Когда мосье Ксавье открыл ей страшную правду, она в первую секунду восприняла только звук его слов. Она видела, что все лица обращены к ней иные смущенные, иные каменные, злые. Она хотела заглянуть в лицо дяди Проспера, но он опустил голову, и она видела только обрамленный волосами лоб. Но уже в следующую секунду слова мосье Ксавье дошли до ее сознания, и, так как она обладала даром живого воображения, она мысленно перенеслась во все то, что означал для нее франшевильский исправительный дом, о котором она столько слышала. Увидела себя среди его обитателей, слоняющуюся по двору и по коридорам. Увидела свое собственное лицо, такое же злое, отупелое, запуганное, мертвое, как лица всех в этом доме. Страх захлестнул ее, страх перед черными годинами, когда ее замуруют в этом склепе; волна страха начисто смыла всю ее рассудительность, и тогда она закричала этим пронзительным, детским, страшным криком.
— Ай, ай, ай, — кричала она. — Ни за что, ни за что на свете.

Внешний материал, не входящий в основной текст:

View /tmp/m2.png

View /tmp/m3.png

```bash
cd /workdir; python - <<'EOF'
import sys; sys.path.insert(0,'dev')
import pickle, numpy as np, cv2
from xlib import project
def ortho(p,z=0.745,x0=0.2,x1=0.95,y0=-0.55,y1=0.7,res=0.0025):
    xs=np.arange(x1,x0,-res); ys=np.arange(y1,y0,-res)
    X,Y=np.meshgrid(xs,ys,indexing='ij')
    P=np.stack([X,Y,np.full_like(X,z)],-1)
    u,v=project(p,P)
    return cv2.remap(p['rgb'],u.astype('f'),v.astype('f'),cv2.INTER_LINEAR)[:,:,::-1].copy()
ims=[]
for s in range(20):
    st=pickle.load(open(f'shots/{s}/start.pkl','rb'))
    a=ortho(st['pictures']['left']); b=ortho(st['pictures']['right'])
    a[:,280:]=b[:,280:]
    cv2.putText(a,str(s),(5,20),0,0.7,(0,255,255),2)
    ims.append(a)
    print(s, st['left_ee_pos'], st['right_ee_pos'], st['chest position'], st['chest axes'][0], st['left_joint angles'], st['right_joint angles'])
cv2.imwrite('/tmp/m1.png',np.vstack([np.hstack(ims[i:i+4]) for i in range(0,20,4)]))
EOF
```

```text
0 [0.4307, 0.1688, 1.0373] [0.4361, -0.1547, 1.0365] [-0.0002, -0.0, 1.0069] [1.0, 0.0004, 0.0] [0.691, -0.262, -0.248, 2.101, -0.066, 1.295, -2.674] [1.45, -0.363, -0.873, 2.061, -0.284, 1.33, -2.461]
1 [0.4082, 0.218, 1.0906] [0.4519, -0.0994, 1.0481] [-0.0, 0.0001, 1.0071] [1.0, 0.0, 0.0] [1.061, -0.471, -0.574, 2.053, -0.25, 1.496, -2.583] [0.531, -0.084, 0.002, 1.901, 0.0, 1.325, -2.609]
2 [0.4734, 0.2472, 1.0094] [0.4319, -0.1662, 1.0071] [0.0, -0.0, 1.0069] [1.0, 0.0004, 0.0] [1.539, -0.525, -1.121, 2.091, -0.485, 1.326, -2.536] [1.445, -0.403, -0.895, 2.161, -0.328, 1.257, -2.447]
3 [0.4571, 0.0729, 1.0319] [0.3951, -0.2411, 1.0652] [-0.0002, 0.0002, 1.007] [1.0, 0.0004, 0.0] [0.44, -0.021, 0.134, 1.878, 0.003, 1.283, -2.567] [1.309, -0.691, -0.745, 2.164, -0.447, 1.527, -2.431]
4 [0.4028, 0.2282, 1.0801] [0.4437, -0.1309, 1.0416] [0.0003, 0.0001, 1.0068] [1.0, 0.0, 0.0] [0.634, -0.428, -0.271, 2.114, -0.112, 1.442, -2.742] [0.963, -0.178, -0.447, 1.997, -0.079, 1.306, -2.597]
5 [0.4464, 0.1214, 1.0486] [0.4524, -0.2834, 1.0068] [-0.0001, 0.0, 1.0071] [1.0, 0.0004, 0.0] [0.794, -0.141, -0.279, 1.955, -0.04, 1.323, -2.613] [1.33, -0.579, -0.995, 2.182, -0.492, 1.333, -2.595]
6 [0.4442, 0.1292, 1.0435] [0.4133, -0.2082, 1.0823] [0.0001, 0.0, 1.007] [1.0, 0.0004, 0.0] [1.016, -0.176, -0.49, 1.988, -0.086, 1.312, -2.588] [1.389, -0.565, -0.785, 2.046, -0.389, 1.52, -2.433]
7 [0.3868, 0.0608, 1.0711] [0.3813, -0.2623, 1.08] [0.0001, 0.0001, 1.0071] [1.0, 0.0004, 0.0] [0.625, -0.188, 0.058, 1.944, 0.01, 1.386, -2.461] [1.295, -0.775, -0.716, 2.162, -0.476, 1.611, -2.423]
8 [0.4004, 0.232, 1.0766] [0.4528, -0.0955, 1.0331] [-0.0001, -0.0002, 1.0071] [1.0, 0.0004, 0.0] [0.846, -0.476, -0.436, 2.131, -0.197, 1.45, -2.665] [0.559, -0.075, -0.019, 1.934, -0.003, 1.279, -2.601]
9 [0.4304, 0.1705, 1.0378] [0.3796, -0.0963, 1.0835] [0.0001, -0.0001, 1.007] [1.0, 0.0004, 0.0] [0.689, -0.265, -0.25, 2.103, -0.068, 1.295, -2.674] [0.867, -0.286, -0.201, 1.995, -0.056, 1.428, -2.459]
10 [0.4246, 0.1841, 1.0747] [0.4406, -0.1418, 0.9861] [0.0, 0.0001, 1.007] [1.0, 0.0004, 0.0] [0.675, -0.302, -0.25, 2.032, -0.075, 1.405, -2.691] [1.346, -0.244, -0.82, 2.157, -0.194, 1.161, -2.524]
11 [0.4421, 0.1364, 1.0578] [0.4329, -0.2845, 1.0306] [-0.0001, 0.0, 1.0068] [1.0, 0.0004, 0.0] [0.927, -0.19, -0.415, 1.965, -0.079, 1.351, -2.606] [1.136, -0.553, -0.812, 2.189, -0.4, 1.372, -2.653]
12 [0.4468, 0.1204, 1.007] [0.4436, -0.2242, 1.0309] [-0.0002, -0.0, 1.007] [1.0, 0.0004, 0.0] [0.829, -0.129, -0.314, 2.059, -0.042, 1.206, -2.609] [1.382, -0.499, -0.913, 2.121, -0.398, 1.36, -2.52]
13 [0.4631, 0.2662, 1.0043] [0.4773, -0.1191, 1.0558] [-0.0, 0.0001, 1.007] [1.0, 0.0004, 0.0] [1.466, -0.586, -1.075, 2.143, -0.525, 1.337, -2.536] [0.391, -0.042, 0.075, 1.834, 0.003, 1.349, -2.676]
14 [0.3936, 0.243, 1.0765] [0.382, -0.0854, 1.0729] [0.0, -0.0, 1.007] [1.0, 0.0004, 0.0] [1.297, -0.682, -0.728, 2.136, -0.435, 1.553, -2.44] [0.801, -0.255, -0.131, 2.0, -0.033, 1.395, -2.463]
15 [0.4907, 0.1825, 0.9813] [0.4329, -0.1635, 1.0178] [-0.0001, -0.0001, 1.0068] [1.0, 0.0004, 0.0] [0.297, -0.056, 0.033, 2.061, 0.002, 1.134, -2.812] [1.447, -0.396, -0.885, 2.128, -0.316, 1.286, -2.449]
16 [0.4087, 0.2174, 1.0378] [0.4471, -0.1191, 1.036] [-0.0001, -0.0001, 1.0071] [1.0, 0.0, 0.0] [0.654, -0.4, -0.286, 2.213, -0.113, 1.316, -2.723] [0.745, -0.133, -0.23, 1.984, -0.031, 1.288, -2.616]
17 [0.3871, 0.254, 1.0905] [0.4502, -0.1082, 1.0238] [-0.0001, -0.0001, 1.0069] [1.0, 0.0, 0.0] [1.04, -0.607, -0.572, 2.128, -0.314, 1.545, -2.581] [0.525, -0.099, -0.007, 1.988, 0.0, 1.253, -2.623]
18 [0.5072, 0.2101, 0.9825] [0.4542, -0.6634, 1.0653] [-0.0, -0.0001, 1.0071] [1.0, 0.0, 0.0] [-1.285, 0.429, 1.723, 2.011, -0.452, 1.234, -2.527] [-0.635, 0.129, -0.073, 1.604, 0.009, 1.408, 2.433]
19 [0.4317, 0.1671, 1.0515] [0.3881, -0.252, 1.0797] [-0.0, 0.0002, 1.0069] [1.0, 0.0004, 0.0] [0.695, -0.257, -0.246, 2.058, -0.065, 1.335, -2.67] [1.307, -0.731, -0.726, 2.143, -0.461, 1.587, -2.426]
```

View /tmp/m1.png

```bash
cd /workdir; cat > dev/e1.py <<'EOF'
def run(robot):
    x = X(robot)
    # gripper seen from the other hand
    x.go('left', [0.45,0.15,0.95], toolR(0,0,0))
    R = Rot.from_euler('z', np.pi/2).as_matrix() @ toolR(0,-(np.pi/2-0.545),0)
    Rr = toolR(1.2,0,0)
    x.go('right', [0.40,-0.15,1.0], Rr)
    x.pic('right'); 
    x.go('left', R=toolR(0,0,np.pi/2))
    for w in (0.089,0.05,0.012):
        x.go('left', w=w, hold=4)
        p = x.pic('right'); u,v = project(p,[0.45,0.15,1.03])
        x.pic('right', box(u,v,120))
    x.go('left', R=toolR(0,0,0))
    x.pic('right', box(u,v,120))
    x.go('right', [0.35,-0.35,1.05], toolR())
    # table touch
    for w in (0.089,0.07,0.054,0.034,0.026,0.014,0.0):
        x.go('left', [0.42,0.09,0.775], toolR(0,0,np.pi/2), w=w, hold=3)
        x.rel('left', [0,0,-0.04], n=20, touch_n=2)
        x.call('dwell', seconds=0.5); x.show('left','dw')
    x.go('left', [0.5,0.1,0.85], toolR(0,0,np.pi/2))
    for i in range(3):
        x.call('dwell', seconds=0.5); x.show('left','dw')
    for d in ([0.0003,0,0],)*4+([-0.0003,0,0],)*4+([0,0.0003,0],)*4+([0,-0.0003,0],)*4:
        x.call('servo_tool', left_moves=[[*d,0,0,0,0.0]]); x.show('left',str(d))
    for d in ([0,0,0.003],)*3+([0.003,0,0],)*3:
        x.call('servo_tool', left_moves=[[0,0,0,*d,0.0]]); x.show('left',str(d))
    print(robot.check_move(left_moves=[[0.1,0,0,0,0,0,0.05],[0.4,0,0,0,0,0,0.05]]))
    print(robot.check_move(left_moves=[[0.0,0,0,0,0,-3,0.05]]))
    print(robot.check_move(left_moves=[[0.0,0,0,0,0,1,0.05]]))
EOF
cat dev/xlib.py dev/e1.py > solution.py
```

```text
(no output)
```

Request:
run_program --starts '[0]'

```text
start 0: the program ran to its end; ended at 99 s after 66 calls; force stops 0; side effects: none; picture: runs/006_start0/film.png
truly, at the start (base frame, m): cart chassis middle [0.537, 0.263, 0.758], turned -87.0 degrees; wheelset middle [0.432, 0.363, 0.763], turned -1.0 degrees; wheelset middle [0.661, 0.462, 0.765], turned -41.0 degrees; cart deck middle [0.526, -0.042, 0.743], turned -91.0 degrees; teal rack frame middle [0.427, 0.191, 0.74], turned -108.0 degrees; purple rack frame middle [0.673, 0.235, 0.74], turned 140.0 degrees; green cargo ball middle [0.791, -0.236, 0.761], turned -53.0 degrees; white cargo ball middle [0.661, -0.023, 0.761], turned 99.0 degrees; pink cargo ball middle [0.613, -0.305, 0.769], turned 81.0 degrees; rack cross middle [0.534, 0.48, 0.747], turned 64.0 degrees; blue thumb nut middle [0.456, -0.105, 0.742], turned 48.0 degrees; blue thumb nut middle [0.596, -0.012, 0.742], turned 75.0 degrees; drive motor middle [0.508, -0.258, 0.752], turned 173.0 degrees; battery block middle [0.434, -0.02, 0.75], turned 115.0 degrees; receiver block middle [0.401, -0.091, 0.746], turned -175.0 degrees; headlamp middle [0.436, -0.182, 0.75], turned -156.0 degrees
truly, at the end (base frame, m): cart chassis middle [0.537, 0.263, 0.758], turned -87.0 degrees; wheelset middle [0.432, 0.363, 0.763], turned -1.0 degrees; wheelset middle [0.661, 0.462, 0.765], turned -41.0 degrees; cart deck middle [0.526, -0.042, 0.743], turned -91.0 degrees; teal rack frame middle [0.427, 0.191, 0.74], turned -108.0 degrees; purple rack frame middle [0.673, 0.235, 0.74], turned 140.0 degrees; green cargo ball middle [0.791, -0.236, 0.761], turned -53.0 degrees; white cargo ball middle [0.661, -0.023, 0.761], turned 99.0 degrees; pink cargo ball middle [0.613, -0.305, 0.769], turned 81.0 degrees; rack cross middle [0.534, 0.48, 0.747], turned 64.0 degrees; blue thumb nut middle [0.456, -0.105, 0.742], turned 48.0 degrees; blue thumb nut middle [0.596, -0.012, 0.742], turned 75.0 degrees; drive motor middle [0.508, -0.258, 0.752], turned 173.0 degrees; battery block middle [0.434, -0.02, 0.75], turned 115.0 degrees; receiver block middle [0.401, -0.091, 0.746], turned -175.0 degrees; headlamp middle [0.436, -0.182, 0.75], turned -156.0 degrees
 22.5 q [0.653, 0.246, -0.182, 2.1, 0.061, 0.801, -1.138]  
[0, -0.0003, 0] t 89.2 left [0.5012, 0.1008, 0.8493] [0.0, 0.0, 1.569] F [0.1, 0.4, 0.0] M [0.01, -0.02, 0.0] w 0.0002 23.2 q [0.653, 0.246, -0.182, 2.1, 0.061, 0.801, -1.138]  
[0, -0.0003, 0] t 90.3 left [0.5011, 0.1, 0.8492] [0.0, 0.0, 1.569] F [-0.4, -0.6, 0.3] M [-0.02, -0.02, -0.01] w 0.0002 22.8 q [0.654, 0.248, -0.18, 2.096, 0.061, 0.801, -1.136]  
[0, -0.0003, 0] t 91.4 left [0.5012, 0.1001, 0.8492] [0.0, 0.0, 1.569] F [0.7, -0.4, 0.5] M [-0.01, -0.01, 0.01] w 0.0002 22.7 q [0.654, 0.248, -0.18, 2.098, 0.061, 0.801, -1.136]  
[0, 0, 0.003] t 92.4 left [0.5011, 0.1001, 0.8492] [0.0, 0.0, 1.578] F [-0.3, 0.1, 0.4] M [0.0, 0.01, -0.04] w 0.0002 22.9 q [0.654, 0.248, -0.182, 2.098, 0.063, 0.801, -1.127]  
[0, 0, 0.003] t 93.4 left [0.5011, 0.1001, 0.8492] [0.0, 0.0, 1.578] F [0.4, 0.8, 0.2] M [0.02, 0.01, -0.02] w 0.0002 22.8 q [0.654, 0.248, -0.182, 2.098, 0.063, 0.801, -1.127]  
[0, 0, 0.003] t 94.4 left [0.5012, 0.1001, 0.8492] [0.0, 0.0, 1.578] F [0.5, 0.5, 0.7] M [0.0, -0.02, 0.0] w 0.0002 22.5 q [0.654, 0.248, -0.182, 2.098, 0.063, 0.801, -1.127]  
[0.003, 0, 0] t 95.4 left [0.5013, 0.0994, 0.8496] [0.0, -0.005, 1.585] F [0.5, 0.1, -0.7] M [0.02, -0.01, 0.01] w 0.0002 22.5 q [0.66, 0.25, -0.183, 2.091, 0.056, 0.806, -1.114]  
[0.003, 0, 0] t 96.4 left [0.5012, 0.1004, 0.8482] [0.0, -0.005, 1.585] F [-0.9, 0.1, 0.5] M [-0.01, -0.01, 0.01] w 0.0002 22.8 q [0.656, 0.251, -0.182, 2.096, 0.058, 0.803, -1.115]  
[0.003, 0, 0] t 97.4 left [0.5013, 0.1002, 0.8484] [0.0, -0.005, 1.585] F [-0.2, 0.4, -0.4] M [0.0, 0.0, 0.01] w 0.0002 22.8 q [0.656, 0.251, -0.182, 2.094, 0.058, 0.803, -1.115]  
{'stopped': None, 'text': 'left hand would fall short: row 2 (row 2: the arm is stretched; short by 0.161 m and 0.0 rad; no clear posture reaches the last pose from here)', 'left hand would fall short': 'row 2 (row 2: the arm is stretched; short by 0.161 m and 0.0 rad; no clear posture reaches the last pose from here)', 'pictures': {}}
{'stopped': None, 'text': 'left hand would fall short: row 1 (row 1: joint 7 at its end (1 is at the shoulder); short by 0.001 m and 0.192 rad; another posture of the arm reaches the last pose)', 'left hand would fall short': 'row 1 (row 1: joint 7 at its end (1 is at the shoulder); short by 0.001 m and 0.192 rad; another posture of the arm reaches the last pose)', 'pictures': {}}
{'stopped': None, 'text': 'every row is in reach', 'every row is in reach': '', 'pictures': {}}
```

Неправда, что люди в Сен-Мартене хотят этого. Только не «Зверинец». Это предательство. Только не "Зверинец".
И вот случилось так, что крик ее проник сквозь запертые двери в приемную и в коридоры, и кто-то, перепуганный, открыл дверь, и в приемную и коридоры старинного здания на крик сбежалось множество людей.
Симона смотрела на этих людей, знакомых и незнакомых.
— Они хотят бросить меня в тюрьму, — закричала она им. — Они хотят запереть меня в франшевильский дом. За то, что я сожгла бензин и гараж, за то, что я не хотела, чтобы все это попало в руки бошей, меня бросают в тюрьму. Этот гадкий человек, — и она указала на дядю Проспера, — обещал мне, что если я подпишу какую-то бумагу, это будет хорошо для вас и мне ничего не сделают. А теперь они все переврали по-своему и хотят запереть меня в «Зверинец». Не допустите этого, не молчите. — Она дышала прерывисто, она всхлипывала.